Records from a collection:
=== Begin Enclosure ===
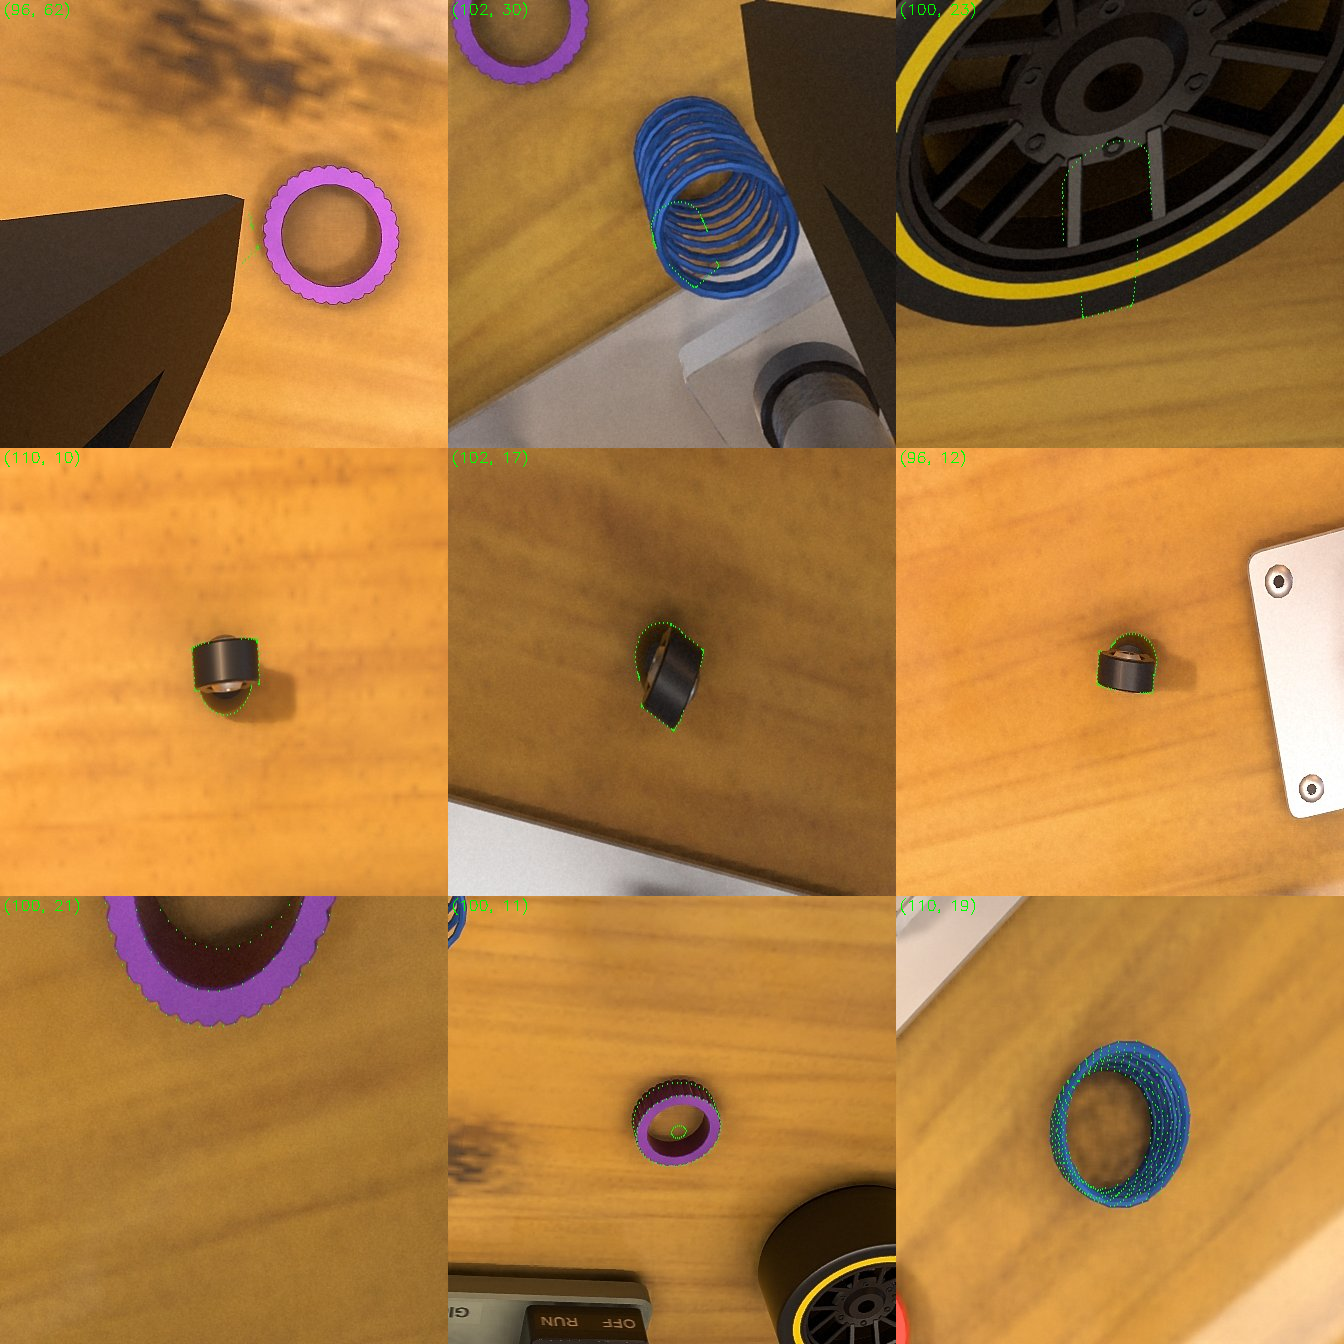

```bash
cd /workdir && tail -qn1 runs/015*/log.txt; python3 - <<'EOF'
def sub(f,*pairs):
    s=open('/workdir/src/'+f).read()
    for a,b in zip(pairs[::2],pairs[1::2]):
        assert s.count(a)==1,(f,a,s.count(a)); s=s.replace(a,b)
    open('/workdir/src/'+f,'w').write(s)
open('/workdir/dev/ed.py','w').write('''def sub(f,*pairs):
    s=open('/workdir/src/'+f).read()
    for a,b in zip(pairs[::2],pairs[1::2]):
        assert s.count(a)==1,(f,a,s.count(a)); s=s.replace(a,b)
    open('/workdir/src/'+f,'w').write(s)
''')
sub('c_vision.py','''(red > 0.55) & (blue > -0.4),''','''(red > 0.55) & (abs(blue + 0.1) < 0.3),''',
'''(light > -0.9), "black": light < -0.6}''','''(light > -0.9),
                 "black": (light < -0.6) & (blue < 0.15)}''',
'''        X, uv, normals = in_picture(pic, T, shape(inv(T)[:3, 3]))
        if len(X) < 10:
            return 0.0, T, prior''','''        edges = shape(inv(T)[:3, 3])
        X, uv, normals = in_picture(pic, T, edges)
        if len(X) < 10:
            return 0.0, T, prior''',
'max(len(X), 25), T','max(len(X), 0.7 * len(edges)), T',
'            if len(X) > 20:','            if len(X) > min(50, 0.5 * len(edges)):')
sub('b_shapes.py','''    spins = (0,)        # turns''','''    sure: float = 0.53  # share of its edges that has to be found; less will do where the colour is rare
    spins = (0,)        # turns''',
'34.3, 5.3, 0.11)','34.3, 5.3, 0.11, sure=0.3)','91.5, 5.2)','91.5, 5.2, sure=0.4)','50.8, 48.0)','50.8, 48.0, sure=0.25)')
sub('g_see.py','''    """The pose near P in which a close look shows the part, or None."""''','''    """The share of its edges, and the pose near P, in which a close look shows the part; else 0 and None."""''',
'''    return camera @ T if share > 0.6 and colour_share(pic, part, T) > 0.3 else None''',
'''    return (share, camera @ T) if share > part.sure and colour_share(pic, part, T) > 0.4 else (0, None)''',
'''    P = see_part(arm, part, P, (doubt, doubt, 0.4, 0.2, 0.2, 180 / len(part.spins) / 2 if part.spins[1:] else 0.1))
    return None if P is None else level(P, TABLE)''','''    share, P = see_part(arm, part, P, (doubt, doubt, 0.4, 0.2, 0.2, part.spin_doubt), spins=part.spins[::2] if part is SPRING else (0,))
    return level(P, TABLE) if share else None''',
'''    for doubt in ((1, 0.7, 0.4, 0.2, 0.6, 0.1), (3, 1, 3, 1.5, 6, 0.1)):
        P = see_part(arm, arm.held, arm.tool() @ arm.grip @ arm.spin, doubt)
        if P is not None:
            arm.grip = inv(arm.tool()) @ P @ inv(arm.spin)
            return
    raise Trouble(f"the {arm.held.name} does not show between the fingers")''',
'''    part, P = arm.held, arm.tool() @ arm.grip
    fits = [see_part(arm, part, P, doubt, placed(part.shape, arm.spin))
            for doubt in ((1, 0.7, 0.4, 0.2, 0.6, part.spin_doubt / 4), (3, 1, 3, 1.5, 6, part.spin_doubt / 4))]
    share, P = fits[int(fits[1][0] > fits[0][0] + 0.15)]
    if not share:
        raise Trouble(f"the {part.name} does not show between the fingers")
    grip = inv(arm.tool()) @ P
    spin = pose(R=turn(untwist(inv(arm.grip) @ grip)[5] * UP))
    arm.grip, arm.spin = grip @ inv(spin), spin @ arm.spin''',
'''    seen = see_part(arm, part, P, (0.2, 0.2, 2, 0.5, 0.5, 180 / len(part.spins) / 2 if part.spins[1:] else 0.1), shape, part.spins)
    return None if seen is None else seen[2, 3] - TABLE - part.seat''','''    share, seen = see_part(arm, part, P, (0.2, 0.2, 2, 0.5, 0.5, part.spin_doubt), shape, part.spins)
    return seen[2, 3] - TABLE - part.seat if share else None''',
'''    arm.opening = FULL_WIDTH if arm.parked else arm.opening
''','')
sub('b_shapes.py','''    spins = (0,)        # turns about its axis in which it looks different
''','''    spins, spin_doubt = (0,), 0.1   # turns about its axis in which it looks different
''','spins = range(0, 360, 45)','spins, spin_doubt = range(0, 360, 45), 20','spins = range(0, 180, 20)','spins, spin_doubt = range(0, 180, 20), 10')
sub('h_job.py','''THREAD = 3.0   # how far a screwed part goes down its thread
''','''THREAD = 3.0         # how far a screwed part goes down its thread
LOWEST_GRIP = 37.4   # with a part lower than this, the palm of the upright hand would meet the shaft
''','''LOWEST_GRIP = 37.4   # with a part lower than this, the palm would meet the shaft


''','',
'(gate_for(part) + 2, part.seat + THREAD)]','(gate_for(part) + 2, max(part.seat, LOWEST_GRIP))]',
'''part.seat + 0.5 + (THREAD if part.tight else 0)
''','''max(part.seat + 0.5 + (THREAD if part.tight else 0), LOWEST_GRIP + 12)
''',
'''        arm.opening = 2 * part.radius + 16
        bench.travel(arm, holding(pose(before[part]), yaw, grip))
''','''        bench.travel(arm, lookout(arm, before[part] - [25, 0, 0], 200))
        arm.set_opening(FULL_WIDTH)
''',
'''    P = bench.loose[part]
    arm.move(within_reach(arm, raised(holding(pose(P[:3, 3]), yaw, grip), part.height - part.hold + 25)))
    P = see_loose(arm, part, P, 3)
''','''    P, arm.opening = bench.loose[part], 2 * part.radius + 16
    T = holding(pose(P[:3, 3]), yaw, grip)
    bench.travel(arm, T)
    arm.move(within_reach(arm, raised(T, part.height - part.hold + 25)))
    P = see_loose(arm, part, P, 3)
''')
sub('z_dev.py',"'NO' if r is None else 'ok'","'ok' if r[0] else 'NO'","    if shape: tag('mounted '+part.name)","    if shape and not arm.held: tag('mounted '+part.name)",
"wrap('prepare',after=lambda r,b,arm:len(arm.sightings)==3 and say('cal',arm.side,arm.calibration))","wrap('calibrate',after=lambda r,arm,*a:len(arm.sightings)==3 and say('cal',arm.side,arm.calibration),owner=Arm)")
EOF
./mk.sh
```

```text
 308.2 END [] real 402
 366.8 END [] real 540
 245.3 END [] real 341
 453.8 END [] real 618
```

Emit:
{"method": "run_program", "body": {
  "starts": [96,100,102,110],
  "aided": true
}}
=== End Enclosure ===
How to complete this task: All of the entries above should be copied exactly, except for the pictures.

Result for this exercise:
```bash
cd /workdir && tail -qn1 runs/015*/log.txt; python3 - <<'EOF'
def sub(f,*pairs):
    s=open('/workdir/src/'+f).read()
    for a,b in zip(pairs[::2],pairs[1::2]):
        assert s.count(a)==1,(f,a,s.count(a)); s=s.replace(a,b)
    open('/workdir/src/'+f,'w').write(s)
open('/workdir/dev/ed.py','w').write('''def sub(f,*pairs):
    s=open('/workdir/src/'+f).read()
    for a,b in zip(pairs[::2],pairs[1::2]):
        assert s.count(a)==1,(f,a,s.count(a)); s=s.replace(a,b)
    open('/workdir/src/'+f,'w').write(s)
''')
sub('c_vision.py','''(red > 0.55) & (blue > -0.4),''','''(red > 0.55) & (abs(blue + 0.1) < 0.3),''',
'''(light > -0.9), "black": light < -0.6}''','''(light > -0.9),
                 "black": (light < -0.6) & (blue < 0.15)}''',
'''        X, uv, normals = in_picture(pic, T, shape(inv(T)[:3, 3]))
        if len(X) < 10:
            return 0.0, T, prior''','''        edges = shape(inv(T)[:3, 3])
        X, uv, normals = in_picture(pic, T, edges)
        if len(X) < 10:
            return 0.0, T, prior''',
'max(len(X), 25), T','max(len(X), 0.7 * len(edges)), T',
'            if len(X) > 20:','            if len(X) > min(50, 0.5 * len(edges)):')
sub('b_shapes.py','''    spins = (0,)        # turns''','''    sure: float = 0.53  # share of its edges that has to be found; less will do where the colour is rare
    spins = (0,)        # turns''',
'34.3, 5.3, 0.11)','34.3, 5.3, 0.11, sure=0.3)','91.5, 5.2)','91.5, 5.2, sure=0.4)','50.8, 48.0)','50.8, 48.0, sure=0.25)')
sub('g_see.py','''    """The pose near P in which a close look shows the part, or None."""''','''    """The share of its edges, and the pose near P, in which a close look shows the part; else 0 and None."""''',
'''    return camera @ T if share > 0.6 and colour_share(pic, part, T) > 0.3 else None''',
'''    return (share, camera @ T) if share > part.sure and colour_share(pic, part, T) > 0.4 else (0, None)''',
'''    P = see_part(arm, part, P, (doubt, doubt, 0.4, 0.2, 0.2, 180 / len(part.spins) / 2 if part.spins[1:] else 0.1))
    return None if P is None else level(P, TABLE)''','''    share, P = see_part(arm, part, P, (doubt, doubt, 0.4, 0.2, 0.2, part.spin_doubt), spins=part.spins[::2] if part is SPRING else (0,))
    return level(P, TABLE) if share else None''',
'''    for doubt in ((1, 0.7, 0.4, 0.2, 0.6, 0.1), (3, 1, 3, 1.5, 6, 0.1)):
        P = see_part(arm, arm.held, arm.tool() @ arm.grip @ arm.spin, doubt)
        if P is not None:
            arm.grip = inv(arm.tool()) @ P @ inv(arm.spin)
            return
    raise Trouble(f"the {arm.held.name} does not show between the fingers")''',
'''    part, P = arm.held, arm.tool() @ arm.grip
    fits = [see_part(arm, part, P, doubt, placed(part.shape, arm.spin))
            for doubt in ((1, 0.7, 0.4, 0.2, 0.6, part.spin_doubt / 4), (3, 1, 3, 1.5, 6, part.spin_doubt / 4))]
    share, P = fits[int(fits[1][0] > fits[0][0] + 0.15)]
    if not share:
        raise Trouble(f"the {part.name} does not show between the fingers")
    grip = inv(arm.tool()) @ P
    spin = pose(R=turn(untwist(inv(arm.grip) @ grip)[5] * UP))
    arm.grip, arm.spin = grip @ inv(spin), spin @ arm.spin''',
'''    seen = see_part(arm, part, P, (0.2, 0.2, 2, 0.5, 0.5, 180 / len(part.spins) / 2 if part.spins[1:] else 0.1), shape, part.spins)
    return None if seen is None else seen[2, 3] - TABLE - part.seat''','''    share, seen = see_part(arm, part, P, (0.2, 0.2, 2, 0.5, 0.5, part.spin_doubt), shape, part.spins)
    return seen[2, 3] - TABLE - part.seat if share else None''',
'''    arm.opening = FULL_WIDTH if arm.parked else arm.opening
''','')
sub('b_shapes.py','''    spins = (0,)        # turns about its axis in which it looks different
''','''    spins, spin_doubt = (0,), 0.1   # turns about its axis in which it looks different
''','spins = range(0, 360, 45)','spins, spin_doubt = range(0, 360, 45), 20','spins = range(0, 180, 20)','spins, spin_doubt = range(0, 180, 20), 10')
sub('h_job.py','''THREAD = 3.0   # how far a screwed part goes down its thread
''','''THREAD = 3.0         # how far a screwed part goes down its thread
LOWEST_GRIP = 37.4   # with a part lower than this, the palm of the upright hand would meet the shaft
''','''LOWEST_GRIP = 37.4   # with a part lower than this, the palm would meet the shaft


''','',
'(gate_for(part) + 2, part.seat + THREAD)]','(gate_for(part) + 2, max(part.seat, LOWEST_GRIP))]',
'''part.seat + 0.5 + (THREAD if part.tight else 0)
''','''max(part.seat + 0.5 + (THREAD if part.tight else 0), LOWEST_GRIP + 12)
''',
'''        arm.opening = 2 * part.radius + 16
        bench.travel(arm, holding(pose(before[part]), yaw, grip))
''','''        bench.travel(arm, lookout(arm, before[part] - [25, 0, 0], 200))
        arm.set_opening(FULL_WIDTH)
''',
'''    P = bench.loose[part]
    arm.move(within_reach(arm, raised(holding(pose(P[:3, 3]), yaw, grip), part.height - part.hold + 25)))
    P = see_loose(arm, part, P, 3)
''','''    P, arm.opening = bench.loose[part], 2 * part.radius + 16
    T = holding(pose(P[:3, 3]), yaw, grip)
    bench.travel(arm, T)
    arm.move(within_reach(arm, raised(T, part.height - part.hold + 25)))
    P = see_loose(arm, part, P, 3)
''')
sub('z_dev.py',"'NO' if r is None else 'ok'","'ok' if r[0] else 'NO'","    if shape: tag('mounted '+part.name)","    if shape and not arm.held: tag('mounted '+part.name)",
"wrap('prepare',after=lambda r,b,arm:len(arm.sightings)==3 and say('cal',arm.side,arm.calibration))","wrap('calibrate',after=lambda r,arm,*a:len(arm.sightings)==3 and say('cal',arm.side,arm.calibration),owner=Arm)")
EOF
./mk.sh
```

```text
 308.2 END [] real 402
 366.8 END [] real 540
 245.3 END [] real 341
 453.8 END [] real 618
```

Emit:
{"method": "run_program", "body": {
  "starts": [96,100,102,110],
  "aided": true
}}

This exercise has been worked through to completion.